January 16, 2015

3 Min Read
In time, Cuba offers potential for U.S. pork

When the White House announced last month that the United States would reestablish diplomatic relations with Cuba, the discussion quickly turned to potential agricultural trade opportunities – including U.S. pork exports.

It is a common misperception that the Cuban market has been closed to U.S. pork due to the longstanding trade embargo. But U.S. pork has actually been entering Cuba for many years, with exports peaking in 2010 at $15.3 million (Cuba’s pork imports from all suppliers peaked in 2006 at $33.4 million). It has been a difficult market for U.S. companies to serve, however, so the changes being pursued by the Obama administration may be a positive first step toward improving Cuba’s business climate.

On Jan. 15, the U.S. Department of the Treasury and the U.S. Department of Commerce announced an initial round of regulatory changes that focus on trade, banking, travel and remittances (Click here for a fact sheet with a summary of regulatory amendments to the Cuba sanctions). Easing the restrictions on financial institutions and changing the regulatory definition of “cash in advance” may help clear the way for more Cuban purchases of U.S. pork, while changes regarding travel and remittances could help improve Cuba’s economy and bolster buying power at the consumer level. Many difficult challenges remain, however.
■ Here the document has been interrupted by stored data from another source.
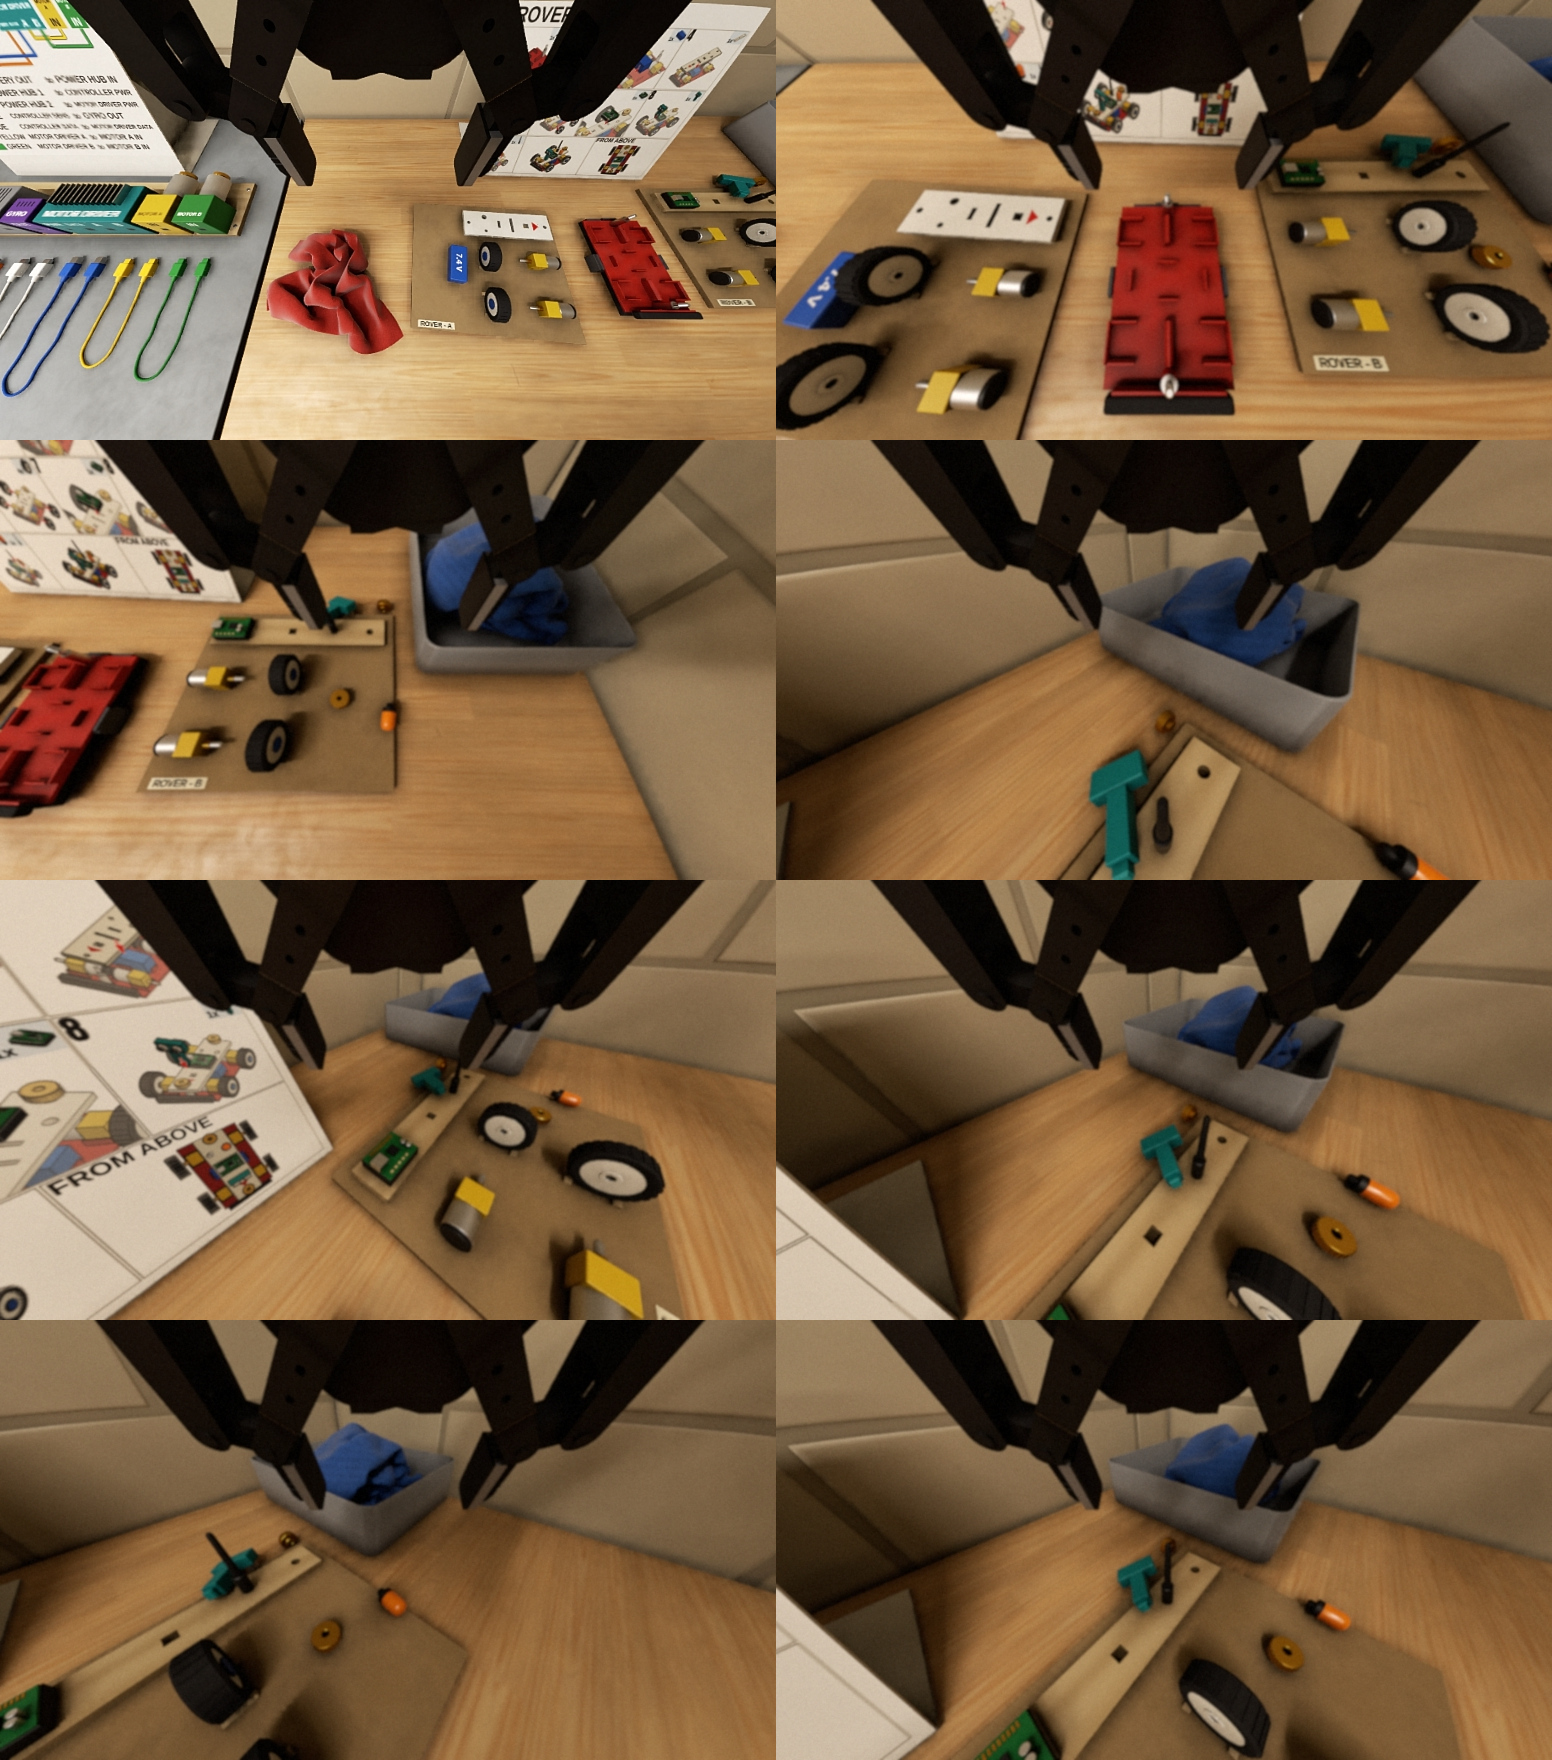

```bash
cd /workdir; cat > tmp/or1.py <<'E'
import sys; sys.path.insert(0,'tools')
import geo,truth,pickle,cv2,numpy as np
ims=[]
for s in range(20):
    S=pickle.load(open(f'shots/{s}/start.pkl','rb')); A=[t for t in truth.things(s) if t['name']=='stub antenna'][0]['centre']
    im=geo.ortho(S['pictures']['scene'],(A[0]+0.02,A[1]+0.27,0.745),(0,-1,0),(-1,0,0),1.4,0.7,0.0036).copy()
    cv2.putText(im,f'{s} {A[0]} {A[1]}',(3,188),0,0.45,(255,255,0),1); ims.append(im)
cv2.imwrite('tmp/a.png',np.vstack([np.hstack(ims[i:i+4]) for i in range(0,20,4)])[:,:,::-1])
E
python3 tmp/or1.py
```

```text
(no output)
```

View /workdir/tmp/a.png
“When the U.S. industry sells meat products into Cuba there is one state-operated buying entity, Alimport, that controls all purchases,” explains U.S. Meat Export Federation (USMEF) President and CEO Philip Seng. “So this is not the same as marketing pork in other Caribbean markets or in other destinations around the world. There are also challenges with regard to distribution, cold chain management and other aspects of the meat business that are fairly well-developed in many of our Latin American markets, but still have a long way to go in Cuba.”

Seng also notes that the USMEF’s involvement in Cuba has been minimized by restrictions on U.S. Department of Agriculture Market Access Program (MAP) funding and checkoff funding, which cannot be used for the Cuban market. While these policies are likely to be revisited, no changes have yet been announced.
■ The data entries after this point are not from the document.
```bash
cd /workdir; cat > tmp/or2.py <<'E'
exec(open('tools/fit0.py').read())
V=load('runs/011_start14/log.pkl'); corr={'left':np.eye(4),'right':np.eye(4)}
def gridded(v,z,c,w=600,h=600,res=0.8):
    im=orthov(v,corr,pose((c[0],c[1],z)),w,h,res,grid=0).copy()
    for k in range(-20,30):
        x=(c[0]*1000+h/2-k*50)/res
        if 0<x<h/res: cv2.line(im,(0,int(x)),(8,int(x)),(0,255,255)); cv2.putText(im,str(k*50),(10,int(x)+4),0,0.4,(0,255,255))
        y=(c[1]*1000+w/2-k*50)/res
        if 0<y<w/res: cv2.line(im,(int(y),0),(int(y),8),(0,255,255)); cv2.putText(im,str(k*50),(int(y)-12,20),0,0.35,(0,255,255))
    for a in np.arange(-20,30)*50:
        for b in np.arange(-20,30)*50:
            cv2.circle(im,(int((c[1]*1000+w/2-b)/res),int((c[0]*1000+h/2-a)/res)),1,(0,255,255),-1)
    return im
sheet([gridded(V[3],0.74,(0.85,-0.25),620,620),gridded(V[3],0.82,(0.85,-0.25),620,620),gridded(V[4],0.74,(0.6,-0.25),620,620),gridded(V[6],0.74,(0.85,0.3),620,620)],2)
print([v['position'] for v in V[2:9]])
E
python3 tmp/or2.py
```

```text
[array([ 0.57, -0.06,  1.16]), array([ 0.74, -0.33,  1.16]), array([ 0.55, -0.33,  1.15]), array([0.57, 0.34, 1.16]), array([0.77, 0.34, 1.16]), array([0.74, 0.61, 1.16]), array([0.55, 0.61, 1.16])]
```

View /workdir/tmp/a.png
“These restrictions have really limited USMEF’s engagement in Cuba and blocked us from conducting training seminars and other educational activities that have helped us gain traction in similar markets,” he says. “If and when this policy changes, we will have a lot of catching up to do because other suppliers have been more active in Cuba.”

U.S. pork exports to Cuba have trended steadily downward since 2010, and declined sharply last year. Exports were $9.2 million in 2011 and again in 2012, before falling to $8.8 million in 2013. January-through-November exports in 2014 were just $1.3 million, as the United States lost its position as Cuba’s largest pork supplier. Both the European Union ($6.3 million through November) and Canada ($3.4 million) exported more pork to Cuba last year.

Chicken leg quarters have been one of the few U.S. agricultural products to achieve sustained success in the Cuban market, as U.S. poultry exports to Cuba reached $158 million in 2012 and totaled $142 million through November of last year. In addition to its price advantage, U.S. poultry also capitalizes on lower transportation costs because production is concentrated in the southeastern U.S. Cuba’s steady demand for U.S. poultry could be a positive sign for other proteins.

“USMEF certainly sees Cuba as a promising destination for U.S. pork,” Seng says. “But it’s important that we exercise patience and understand all the challenges this market presents. Policy changes on the U.S. side are an important step, but hopefully we’ll also begin to see the emergence of a more robust food industry in Cuba and greater opportunities for economic growth. That will need to happen in order for Cuba to develop in to substantial, reliable market.”